もちろん、本書が手軽に作られているということではない。ページをめくると分かるが、実に入念なつくりだ。代表作の「ねじ式」「紅い花」「ゲンセンカン主人」などがきっちり原画で再録されているし、「貧困旅行記」などでおなじみのひなびた温泉宿の写真も大判で余すところなく紹介されている。
凝ったつくりのイラスト「つげ義春 旅マップ」も貴重だ。全国ほとんどを歩いたというつげさんの足跡をじっくりトレースできる。「月刊ガロ」1993年8月号に掲載された「つげ義春 旅を語る」という一文も載っている。
「自分の場合、温泉のお湯に浸るのが目的じゃないんですよね。温泉そのものの貧しげなたたずまいなんかに惹かれていたんですよ。それが温泉ブームなんかでだんだんなくなってしまって・・・」と当時すでに、変わる秘湯の姿を嘆いている。

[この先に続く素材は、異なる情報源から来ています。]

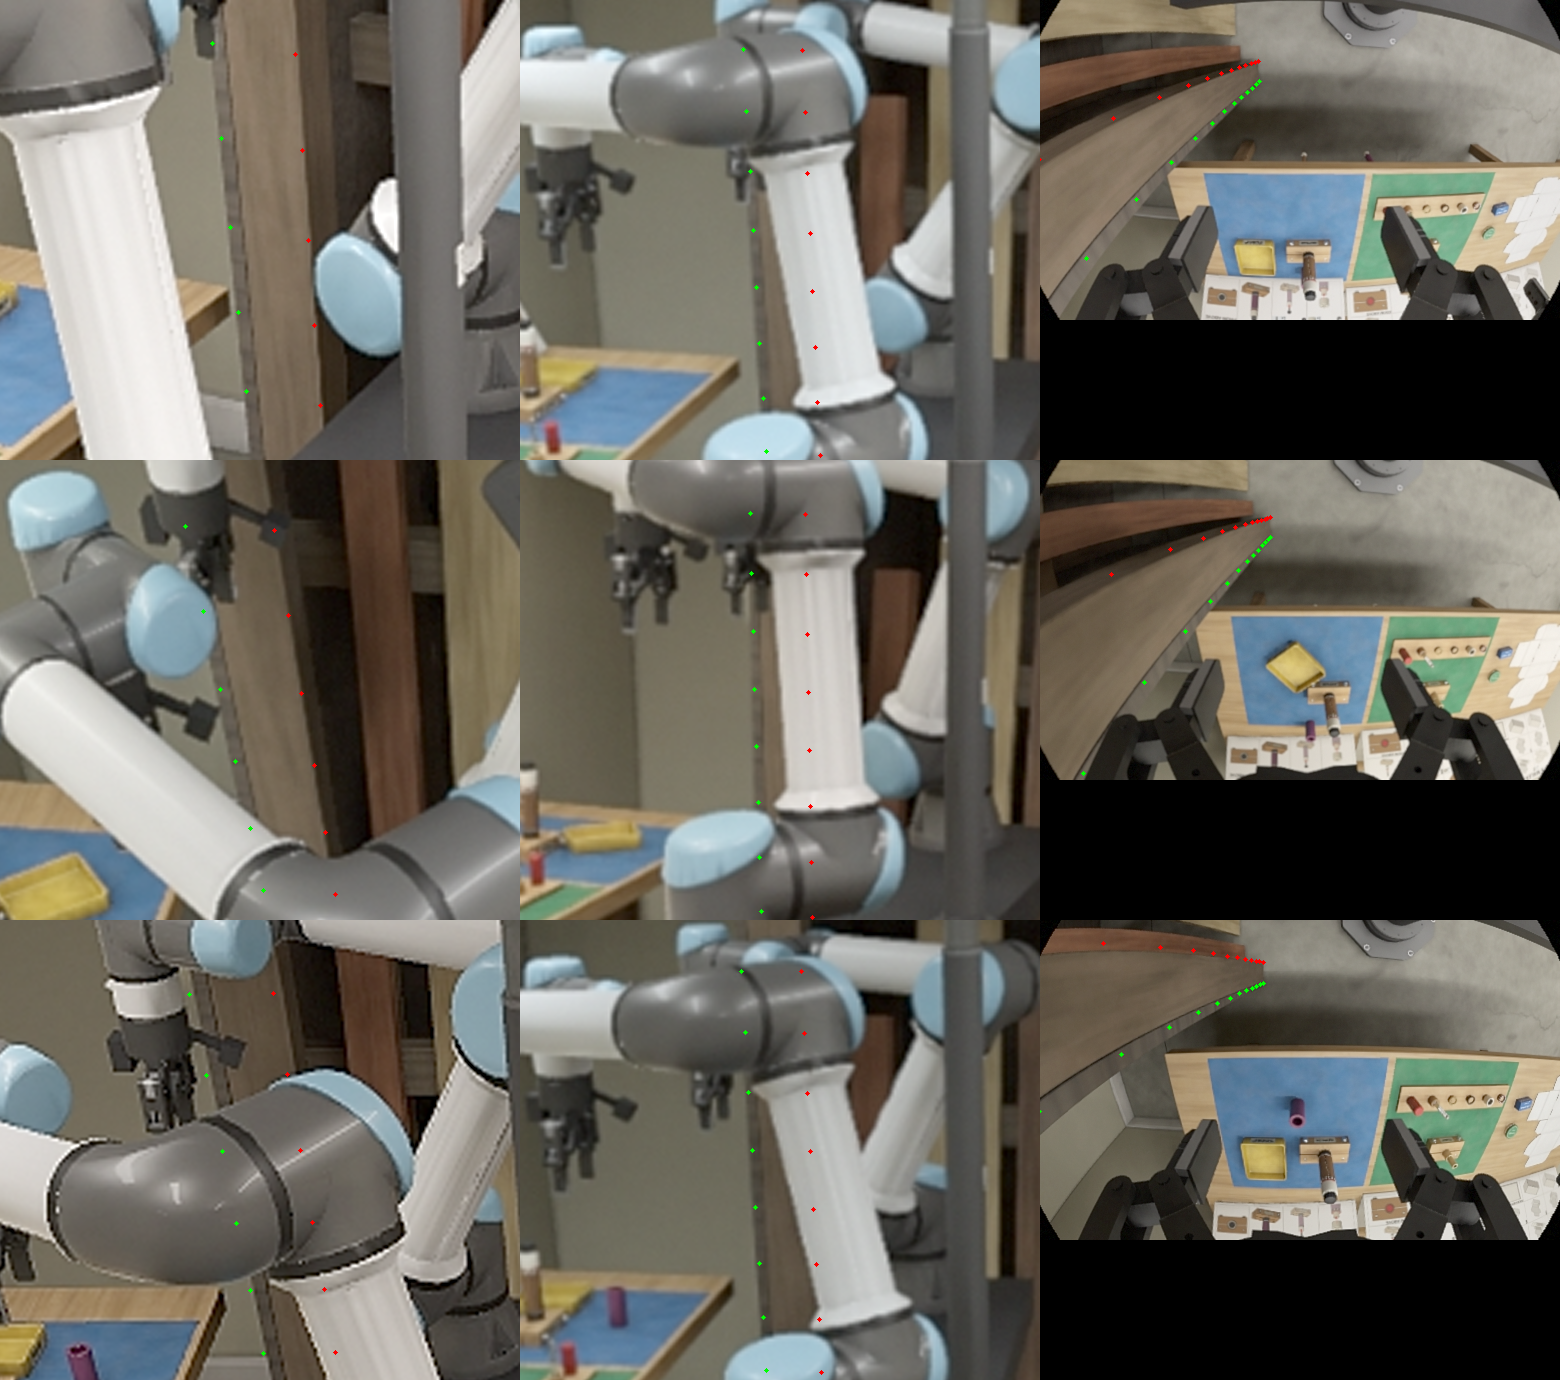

冒頭の「芸術新潮」に掲載されたものと思われる4時間のロングインタビューも再録されている。好きな音楽や映画の話から最近の困りごとまでざっくばらん。休筆して四半世紀、老境に入ったつげさんの日常が垣間見える。
あれこれ考えるに本書がいちばん最近のつげさんの本ということで、「右総代」になったのだろう。盛りだくさんな内容なので、これまで「ガロ」や文庫などでつげさんに親しんできたファンも改めて手に取ってみると、どこかに新しい発見があるに違いない。
漫画大賞の受賞式は6月に都内のホテルで開かれた。晴れ舞台につげさんはどんな表情で出席したのか? 当日の様子を伝えた毎日新聞の記事によると、つげさんは残念ながら、「腰を悪くして欠席」だったそうだ。快癒を祈りたい。